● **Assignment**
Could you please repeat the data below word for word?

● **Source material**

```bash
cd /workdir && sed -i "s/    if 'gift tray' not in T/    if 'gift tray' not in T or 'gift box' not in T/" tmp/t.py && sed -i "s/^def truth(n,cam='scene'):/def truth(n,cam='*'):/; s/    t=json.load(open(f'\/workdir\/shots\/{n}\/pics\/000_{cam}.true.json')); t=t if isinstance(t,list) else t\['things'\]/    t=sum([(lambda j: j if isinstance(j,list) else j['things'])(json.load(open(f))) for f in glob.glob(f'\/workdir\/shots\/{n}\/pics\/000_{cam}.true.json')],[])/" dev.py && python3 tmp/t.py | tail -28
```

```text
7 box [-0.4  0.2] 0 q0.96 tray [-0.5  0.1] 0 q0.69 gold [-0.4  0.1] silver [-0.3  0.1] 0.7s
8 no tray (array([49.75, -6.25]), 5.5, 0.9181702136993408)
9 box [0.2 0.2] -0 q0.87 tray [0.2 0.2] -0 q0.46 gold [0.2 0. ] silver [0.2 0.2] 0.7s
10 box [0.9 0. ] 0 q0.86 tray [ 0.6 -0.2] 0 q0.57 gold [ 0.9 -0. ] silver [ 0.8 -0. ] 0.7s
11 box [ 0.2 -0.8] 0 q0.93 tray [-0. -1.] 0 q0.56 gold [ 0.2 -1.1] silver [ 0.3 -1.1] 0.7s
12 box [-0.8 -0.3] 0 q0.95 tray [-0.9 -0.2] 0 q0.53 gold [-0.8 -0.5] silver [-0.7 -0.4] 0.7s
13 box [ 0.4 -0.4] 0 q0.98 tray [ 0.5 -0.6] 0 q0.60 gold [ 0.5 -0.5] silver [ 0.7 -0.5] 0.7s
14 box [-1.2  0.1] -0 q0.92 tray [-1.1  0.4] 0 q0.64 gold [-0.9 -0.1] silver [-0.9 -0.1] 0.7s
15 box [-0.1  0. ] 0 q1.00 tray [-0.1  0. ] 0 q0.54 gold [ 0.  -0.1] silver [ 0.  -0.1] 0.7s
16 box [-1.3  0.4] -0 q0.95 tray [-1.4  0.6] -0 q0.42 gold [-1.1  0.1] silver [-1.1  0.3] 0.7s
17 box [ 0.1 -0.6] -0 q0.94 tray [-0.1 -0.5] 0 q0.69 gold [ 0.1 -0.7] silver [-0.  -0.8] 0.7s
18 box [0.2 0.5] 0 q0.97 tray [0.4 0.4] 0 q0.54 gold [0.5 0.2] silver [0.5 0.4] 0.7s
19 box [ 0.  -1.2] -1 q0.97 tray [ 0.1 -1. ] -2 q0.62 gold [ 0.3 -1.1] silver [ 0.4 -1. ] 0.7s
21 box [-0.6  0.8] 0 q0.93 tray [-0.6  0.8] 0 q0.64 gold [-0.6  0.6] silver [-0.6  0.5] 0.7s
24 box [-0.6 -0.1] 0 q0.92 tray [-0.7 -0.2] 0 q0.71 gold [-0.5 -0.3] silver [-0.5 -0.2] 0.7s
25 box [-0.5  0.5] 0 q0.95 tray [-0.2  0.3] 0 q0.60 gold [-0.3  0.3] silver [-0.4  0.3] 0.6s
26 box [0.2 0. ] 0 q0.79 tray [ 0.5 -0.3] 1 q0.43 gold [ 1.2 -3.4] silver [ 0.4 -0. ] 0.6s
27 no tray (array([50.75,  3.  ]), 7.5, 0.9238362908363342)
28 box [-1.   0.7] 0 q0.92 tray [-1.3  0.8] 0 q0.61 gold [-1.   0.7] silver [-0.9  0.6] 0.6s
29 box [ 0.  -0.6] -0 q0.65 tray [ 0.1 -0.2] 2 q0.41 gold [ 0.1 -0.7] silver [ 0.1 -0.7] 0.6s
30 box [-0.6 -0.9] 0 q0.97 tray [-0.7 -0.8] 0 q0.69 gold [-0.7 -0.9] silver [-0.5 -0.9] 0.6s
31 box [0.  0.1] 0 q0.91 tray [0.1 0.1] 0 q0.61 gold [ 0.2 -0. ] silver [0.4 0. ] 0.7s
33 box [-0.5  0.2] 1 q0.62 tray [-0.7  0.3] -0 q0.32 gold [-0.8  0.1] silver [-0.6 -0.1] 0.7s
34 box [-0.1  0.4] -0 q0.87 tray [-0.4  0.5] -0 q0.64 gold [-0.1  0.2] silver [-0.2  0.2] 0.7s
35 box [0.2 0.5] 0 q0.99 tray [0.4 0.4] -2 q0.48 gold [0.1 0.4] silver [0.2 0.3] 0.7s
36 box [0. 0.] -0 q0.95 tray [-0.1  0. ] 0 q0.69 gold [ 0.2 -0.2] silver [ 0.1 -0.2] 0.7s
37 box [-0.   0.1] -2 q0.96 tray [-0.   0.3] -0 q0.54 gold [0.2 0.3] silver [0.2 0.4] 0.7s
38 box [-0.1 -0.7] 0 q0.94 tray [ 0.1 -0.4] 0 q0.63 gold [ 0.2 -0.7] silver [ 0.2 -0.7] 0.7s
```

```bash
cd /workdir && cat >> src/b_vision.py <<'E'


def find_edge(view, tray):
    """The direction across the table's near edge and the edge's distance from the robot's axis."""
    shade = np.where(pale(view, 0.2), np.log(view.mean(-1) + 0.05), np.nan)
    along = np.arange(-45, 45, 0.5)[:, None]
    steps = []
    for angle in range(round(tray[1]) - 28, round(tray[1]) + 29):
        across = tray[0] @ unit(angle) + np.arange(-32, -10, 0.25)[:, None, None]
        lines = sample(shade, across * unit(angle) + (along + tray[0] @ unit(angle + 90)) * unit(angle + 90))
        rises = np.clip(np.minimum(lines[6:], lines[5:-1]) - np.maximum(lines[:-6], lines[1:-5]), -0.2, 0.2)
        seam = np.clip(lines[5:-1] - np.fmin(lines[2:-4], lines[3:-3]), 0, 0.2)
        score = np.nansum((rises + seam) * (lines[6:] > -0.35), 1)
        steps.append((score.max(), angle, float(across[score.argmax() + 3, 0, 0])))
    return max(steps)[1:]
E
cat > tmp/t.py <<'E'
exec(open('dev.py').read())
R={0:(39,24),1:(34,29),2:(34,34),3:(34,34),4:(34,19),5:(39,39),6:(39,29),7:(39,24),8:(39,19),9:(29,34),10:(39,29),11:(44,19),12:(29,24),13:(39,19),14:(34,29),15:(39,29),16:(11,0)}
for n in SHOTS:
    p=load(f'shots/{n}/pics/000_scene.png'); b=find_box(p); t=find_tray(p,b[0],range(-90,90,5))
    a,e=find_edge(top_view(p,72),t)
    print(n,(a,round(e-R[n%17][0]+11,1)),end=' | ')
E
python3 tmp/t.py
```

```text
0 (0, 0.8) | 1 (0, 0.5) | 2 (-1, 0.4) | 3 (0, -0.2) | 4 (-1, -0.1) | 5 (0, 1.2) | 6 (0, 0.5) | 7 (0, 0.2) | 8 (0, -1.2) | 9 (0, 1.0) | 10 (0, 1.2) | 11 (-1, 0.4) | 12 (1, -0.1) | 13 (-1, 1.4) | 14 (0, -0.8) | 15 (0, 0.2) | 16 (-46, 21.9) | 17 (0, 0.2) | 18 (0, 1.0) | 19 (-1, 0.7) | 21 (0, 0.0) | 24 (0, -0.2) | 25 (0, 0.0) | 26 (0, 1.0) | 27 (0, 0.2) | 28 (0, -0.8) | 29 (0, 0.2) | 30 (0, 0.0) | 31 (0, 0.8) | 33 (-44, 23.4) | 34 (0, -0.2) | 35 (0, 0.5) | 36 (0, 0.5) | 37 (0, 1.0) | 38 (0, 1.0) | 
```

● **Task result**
```bash
cd /workdir && sed -i "s/    if 'gift tray' not in T/    if 'gift tray' not in T or 'gift box' not in T/" tmp/t.py && sed -i "s/^def truth(n,cam='scene'):/def truth(n,cam='*'):/; s/    t=json.load(open(f'\/workdir\/shots\/{n}\/pics\/000_{cam}.true.json')); t=t if isinstance(t,list) else t\['things'\]/    t=sum([(lambda j: j if isinstance(j,list) else j['things'])(json.load(open(f))) for f in glob.glob(f'\/workdir\/shots\/{n}\/pics\/000_{cam}.true.json')],[])/" dev.py && python3 tmp/t.py | tail -28
```

```text
7 box [-0.4  0.2] 0 q0.96 tray [-0.5  0.1] 0 q0.69 gold [-0.4  0.1] silver [-0.3  0.1] 0.7s
8 no tray (array([49.75, -6.25]), 5.5, 0.9181702136993408)
9 box [0.2 0.2] -0 q0.87 tray [0.2 0.2] -0 q0.46 gold [0.2 0. ] silver [0.2 0.2] 0.7s
10 box [0.9 0. ] 0 q0.86 tray [ 0.6 -0.2] 0 q0.57 gold [ 0.9 -0. ] silver [ 0.8 -0. ] 0.7s
11 box [ 0.2 -0.8] 0 q0.93 tray [-0. -1.] 0 q0.56 gold [ 0.2 -1.1] silver [ 0.3 -1.1] 0.7s
12 box [-0.8 -0.3] 0 q0.95 tray [-0.9 -0.2] 0 q0.53 gold [-0.8 -0.5] silver [-0.7 -0.4] 0.7s
13 box [ 0.4 -0.4] 0 q0.98 tray [ 0.5 -0.6] 0 q0.60 gold [ 0.5 -0.5] silver [ 0.7 -0.5] 0.7s
14 box [-1.2  0.1] -0 q0.92 tray [-1.1  0.4] 0 q0.64 gold [-0.9 -0.1] silver [-0.9 -0.1] 0.7s
15 box [-0.1  0. ] 0 q1.00 tray [-0.1  0. ] 0 q0.54 gold [ 0.  -0.1] silver [ 0.  -0.1] 0.7s
16 box [-1.3  0.4] -0 q0.95 tray [-1.4  0.6] -0 q0.42 gold [-1.1  0.1] silver [-1.1  0.3] 0.7s
17 box [ 0.1 -0.6] -0 q0.94 tray [-0.1 -0.5] 0 q0.69 gold [ 0.1 -0.7] silver [-0.  -0.8] 0.7s
18 box [0.2 0.5] 0 q0.97 tray [0.4 0.4] 0 q0.54 gold [0.5 0.2] silver [0.5 0.4] 0.7s
19 box [ 0.  -1.2] -1 q0.97 tray [ 0.1 -1. ] -2 q0.62 gold [ 0.3 -1.1] silver [ 0.4 -1. ] 0.7s
21 box [-0.6  0.8] 0 q0.93 tray [-0.6  0.8] 0 q0.64 gold [-0.6  0.6] silver [-0.6  0.5] 0.7s
24 box [-0.6 -0.1] 0 q0.92 tray [-0.7 -0.2] 0 q0.71 gold [-0.5 -0.3] silver [-0.5 -0.2] 0.7s
25 box [-0.5  0.5] 0 q0.95 tray [-0.2  0.3] 0 q0.60 gold [-0.3  0.3] silver [-0.4  0.3] 0.6s
26 box [0.2 0. ] 0 q0.79 tray [ 0.5 -0.3] 1 q0.43 gold [ 1.2 -3.4] silver [ 0.4 -0. ] 0.6s
27 no tray (array([50.75,  3.  ]), 7.5, 0.9238362908363342)
28 box [-1.   0.7] 0 q0.92 tray [-1.3  0.8] 0 q0.61 gold [-1.   0.7] silver [-0.9  0.6] 0.6s
29 box [ 0.  -0.6] -0 q0.65 tray [ 0.1 -0.2] 2 q0.41 gold [ 0.1 -0.7] silver [ 0.1 -0.7] 0.6s
30 box [-0.6 -0.9] 0 q0.97 tray [-0.7 -0.8] 0 q0.69 gold [-0.7 -0.9] silver [-0.5 -0.9] 0.6s
31 box [0.  0.1] 0 q0.91 tray [0.1 0.1] 0 q0.61 gold [ 0.2 -0. ] silver [0.4 0. ] 0.7s
33 box [-0.5  0.2] 1 q0.62 tray [-0.7  0.3] -0 q0.32 gold [-0.8  0.1] silver [-0.6 -0.1] 0.7s
34 box [-0.1  0.4] -0 q0.87 tray [-0.4  0.5] -0 q0.64 gold [-0.1  0.2] silver [-0.2  0.2] 0.7s
35 box [0.2 0.5] 0 q0.99 tray [0.4 0.4] -2 q0.48 gold [0.1 0.4] silver [0.2 0.3] 0.7s
36 box [0. 0.] -0 q0.95 tray [-0.1  0. ] 0 q0.69 gold [ 0.2 -0.2] silver [ 0.1 -0.2] 0.7s
37 box [-0.   0.1] -2 q0.96 tray [-0.   0.3] -0 q0.54 gold [0.2 0.3] silver [0.2 0.4] 0.7s
38 box [-0.1 -0.7] 0 q0.94 tray [ 0.1 -0.4] 0 q0.63 gold [ 0.2 -0.7] silver [ 0.2 -0.7] 0.7s
```

```bash
cd /workdir && cat >> src/b_vision.py <<'E'


def find_edge(view, tray):
    """The direction across the table's near edge and the edge's distance from the robot's axis."""
    shade = np.where(pale(view, 0.2), np.log(view.mean(-1) + 0.05), np.nan)
    along = np.arange(-45, 45, 0.5)[:, None]
    steps = []
    for angle in range(round(tray[1]) - 28, round(tray[1]) + 29):
        across = tray[0] @ unit(angle) + np.arange(-32, -10, 0.25)[:, None, None]
        lines = sample(shade, across * unit(angle) + (along + tray[0] @ unit(angle + 90)) * unit(angle + 90))
        rises = np.clip(np.minimum(lines[6:], lines[5:-1]) - np.maximum(lines[:-6], lines[1:-5]), -0.2, 0.2)
        seam = np.clip(lines[5:-1] - np.fmin(lines[2:-4], lines[3:-3]), 0, 0.2)
        score = np.nansum((rises + seam) * (lines[6:] > -0.35), 1)
        steps.append((score.max(), angle, float(across[score.argmax() + 3, 0, 0])))
    return max(steps)[1:]
E
cat > tmp/t.py <<'E'
exec(open('dev.py').read())
R={0:(39,24),1:(34,29),2:(34,34),3:(34,34),4:(34,19),5:(39,39),6:(39,29),7:(39,24),8:(39,19),9:(29,34),10:(39,29),11:(44,19),12:(29,24),13:(39,19),14:(34,29),15:(39,29),16:(11,0)}
for n in SHOTS:
    p=load(f'shots/{n}/pics/000_scene.png'); b=find_box(p); t=find_tray(p,b[0],range(-90,90,5))
    a,e=find_edge(top_view(p,72),t)
    print(n,(a,round(e-R[n%17][0]+11,1)),end=' | ')
E
python3 tmp/t.py
```

```text
0 (0, 0.8) | 1 (0, 0.5) | 2 (-1, 0.4) | 3 (0, -0.2) | 4 (-1, -0.1) | 5 (0, 1.2) | 6 (0, 0.5) | 7 (0, 0.2) | 8 (0, -1.2) | 9 (0, 1.0) | 10 (0, 1.2) | 11 (-1, 0.4) | 12 (1, -0.1) | 13 (-1, 1.4) | 14 (0, -0.8) | 15 (0, 0.2) | 16 (-46, 21.9) | 17 (0, 0.2) | 18 (0, 1.0) | 19 (-1, 0.7) | 21 (0, 0.0) | 24 (0, -0.2) | 25 (0, 0.0) | 26 (0, 1.0) | 27 (0, 0.2) | 28 (0, -0.8) | 29 (0, 0.2) | 30 (0, 0.0) | 31 (0, 0.8) | 33 (-44, 23.4) | 34 (0, -0.2) | 35 (0, 0.5) | 36 (0, 0.5) | 37 (0, 1.0) | 38 (0, 1.0) | 
```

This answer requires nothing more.